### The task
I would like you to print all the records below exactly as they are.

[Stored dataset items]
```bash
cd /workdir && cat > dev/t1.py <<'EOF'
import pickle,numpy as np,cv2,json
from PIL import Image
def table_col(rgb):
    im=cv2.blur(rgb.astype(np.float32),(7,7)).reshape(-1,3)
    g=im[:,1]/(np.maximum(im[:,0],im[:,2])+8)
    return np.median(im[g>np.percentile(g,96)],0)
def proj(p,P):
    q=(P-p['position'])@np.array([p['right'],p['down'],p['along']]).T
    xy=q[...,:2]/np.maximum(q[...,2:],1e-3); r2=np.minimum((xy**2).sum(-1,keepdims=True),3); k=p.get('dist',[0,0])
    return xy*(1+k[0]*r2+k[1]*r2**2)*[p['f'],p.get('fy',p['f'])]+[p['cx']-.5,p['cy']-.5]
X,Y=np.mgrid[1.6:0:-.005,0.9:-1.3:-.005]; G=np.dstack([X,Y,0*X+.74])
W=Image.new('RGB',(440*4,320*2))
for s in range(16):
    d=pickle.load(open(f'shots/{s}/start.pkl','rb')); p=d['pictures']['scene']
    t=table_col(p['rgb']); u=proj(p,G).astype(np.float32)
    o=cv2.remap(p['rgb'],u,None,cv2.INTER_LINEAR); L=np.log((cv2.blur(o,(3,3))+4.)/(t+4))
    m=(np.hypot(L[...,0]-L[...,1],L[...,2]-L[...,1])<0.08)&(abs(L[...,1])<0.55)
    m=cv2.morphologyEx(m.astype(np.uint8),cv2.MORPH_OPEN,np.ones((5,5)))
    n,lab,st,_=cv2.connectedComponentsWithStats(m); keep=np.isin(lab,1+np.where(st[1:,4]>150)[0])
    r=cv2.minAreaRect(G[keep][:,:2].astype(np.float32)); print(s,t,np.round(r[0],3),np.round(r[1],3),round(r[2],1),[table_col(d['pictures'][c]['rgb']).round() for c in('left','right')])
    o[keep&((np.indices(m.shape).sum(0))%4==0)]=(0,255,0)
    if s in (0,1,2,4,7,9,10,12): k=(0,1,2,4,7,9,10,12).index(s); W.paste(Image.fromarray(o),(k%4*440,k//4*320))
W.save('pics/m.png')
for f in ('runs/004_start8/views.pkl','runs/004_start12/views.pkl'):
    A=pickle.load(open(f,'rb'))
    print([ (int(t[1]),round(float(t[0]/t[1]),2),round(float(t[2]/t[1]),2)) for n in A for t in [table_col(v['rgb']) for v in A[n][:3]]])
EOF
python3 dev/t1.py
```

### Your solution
```bash
cd /workdir && cat > dev/t1.py <<'EOF'
import pickle,numpy as np,cv2,json
from PIL import Image
def table_col(rgb):
    im=cv2.blur(rgb.astype(np.float32),(7,7)).reshape(-1,3)
    g=im[:,1]/(np.maximum(im[:,0],im[:,2])+8)
    return np.median(im[g>np.percentile(g,96)],0)
def proj(p,P):
    q=(P-p['position'])@np.array([p['right'],p['down'],p['along']]).T
    xy=q[...,:2]/np.maximum(q[...,2:],1e-3); r2=np.minimum((xy**2).sum(-1,keepdims=True),3); k=p.get('dist',[0,0])
    return xy*(1+k[0]*r2+k[1]*r2**2)*[p['f'],p.get('fy',p['f'])]+[p['cx']-.5,p['cy']-.5]
X,Y=np.mgrid[1.6:0:-.005,0.9:-1.3:-.005]; G=np.dstack([X,Y,0*X+.74])
W=Image.new('RGB',(440*4,320*2))
for s in range(16):
    d=pickle.load(open(f'shots/{s}/start.pkl','rb')); p=d['pictures']['scene']
    t=table_col(p['rgb']); u=proj(p,G).astype(np.float32)
    o=cv2.remap(p['rgb'],u,None,cv2.INTER_LINEAR); L=np.log((cv2.blur(o,(3,3))+4.)/(t+4))
    m=(np.hypot(L[...,0]-L[...,1],L[...,2]-L[...,1])<0.08)&(abs(L[...,1])<0.55)
    m=cv2.morphologyEx(m.astype(np.uint8),cv2.MORPH_OPEN,np.ones((5,5)))
    n,lab,st,_=cv2.connectedComponentsWithStats(m); keep=np.isin(lab,1+np.where(st[1:,4]>150)[0])
    r=cv2.minAreaRect(G[keep][:,:2].astype(np.float32)); print(s,t,np.round(r[0],3),np.round(r[1],3),round(r[2],1),[table_col(d['pictures'][c]['rgb']).round() for c in('left','right')])
    o[keep&((np.indices(m.shape).sum(0))%4==0)]=(0,255,0)
    if s in (0,1,2,4,7,9,10,12): k=(0,1,2,4,7,9,10,12).index(s); W.paste(Image.fromarray(o),(k%4*440,k//4*320))
W.save('pics/m.png')
for f in ('runs/004_start8/views.pkl','runs/004_start12/views.pkl'):
    A=pickle.load(open(f,'rb'))
    print([ (int(t[1]),round(float(t[0]/t[1]),2),round(float(t[2]/t[1]),2)) for n in A for t in [table_col(v['rgb']) for v in A[n][:3]]])
EOF
python3 dev/t1.py
```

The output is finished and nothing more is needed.